The room was spartan — a smoothly made bed, a couple of chairs, a night table on which stood a sparkling water glass next to an alarm clock, and in a porcelain frame a tiny photo of her with her husband Ted when they were young. In the kitchenette colorful photos of great-grandchildren along with their drawings enlivened the door and refrigerator. Over the bed hung an oil painting of three female heads, a cherished piece of art she and my grandfather had bought nearly forty years earlier.

This was a woman who, well into her nineties, visited the beauty shop every week, dyed her hair, and took great pride in her neatly pressed clothes and artistic color combinations. I remember her quiet smile at her 95th birthday celebration after I complimented her on her matching lilac sweater and skirt.
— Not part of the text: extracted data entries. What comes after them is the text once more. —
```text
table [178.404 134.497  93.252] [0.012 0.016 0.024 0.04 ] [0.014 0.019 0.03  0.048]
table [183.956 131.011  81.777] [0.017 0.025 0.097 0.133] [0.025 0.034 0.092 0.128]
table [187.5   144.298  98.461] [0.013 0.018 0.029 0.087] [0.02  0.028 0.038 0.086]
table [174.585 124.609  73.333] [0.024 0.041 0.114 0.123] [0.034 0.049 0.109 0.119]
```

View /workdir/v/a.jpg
Now Nana Frieda had lost most of her memory and spoke primarily in monosyllables. But sometimes she surprised the family. The day before when my brother Rand visited with his three children, she’d looked at his four-month-old baby and said, “He’s adorable.” At her birthday party two months earlier she murmured to her two daughters, “I’m glad you’re here.” Her cognitive abilities varied from day to day, often depending on how much sleep she’d had the night before.

“Do you remember how much David enjoyed listening to Dad’s stories?” My mom asked as she settled herself into a seat next to her mother’s wheelchair. “Yeah,” Frieda replied, looking straight ahead. When I first entered the room, her face had brightened, her eyes widened, but she gave no other indication she knew who I was.

Nana Frieda was the grandmother of my childhood. For nearly three formative years, starting when I was 18 months, my parents and I lived near her in Washington. And she’d adored me, her first grandchild. I have a photo of the whole family —my mom and dad, my grandparents, my aunt — all gathered in her Silver Spring backyard on a summer day. She looks so young. Her hair is brown. She’s wearing a cotton shirt and pedal pushers. I’m sitting on her lap; she’s laughing. More photos. I used to take walks with her on the sidewalk near her home. My mom remembers Nana held my hand as I stopped every few steps to pick up a stick or an inviting pebble. She fed me applesauce as I sat in the wooden high-chair at the dining table in her small brick ranch house.

I believe I was a happy child. But then, when I was a teenager, my parents separated, and nothing was ever the same. After that I felt cheated and resentful. I expressed my anger by yelling and complaining but kept my sadness in. The divorce took my father away, and I blamed both of them for not working harder to keep the family together. My mother certainly didn’t understand how I was feeling.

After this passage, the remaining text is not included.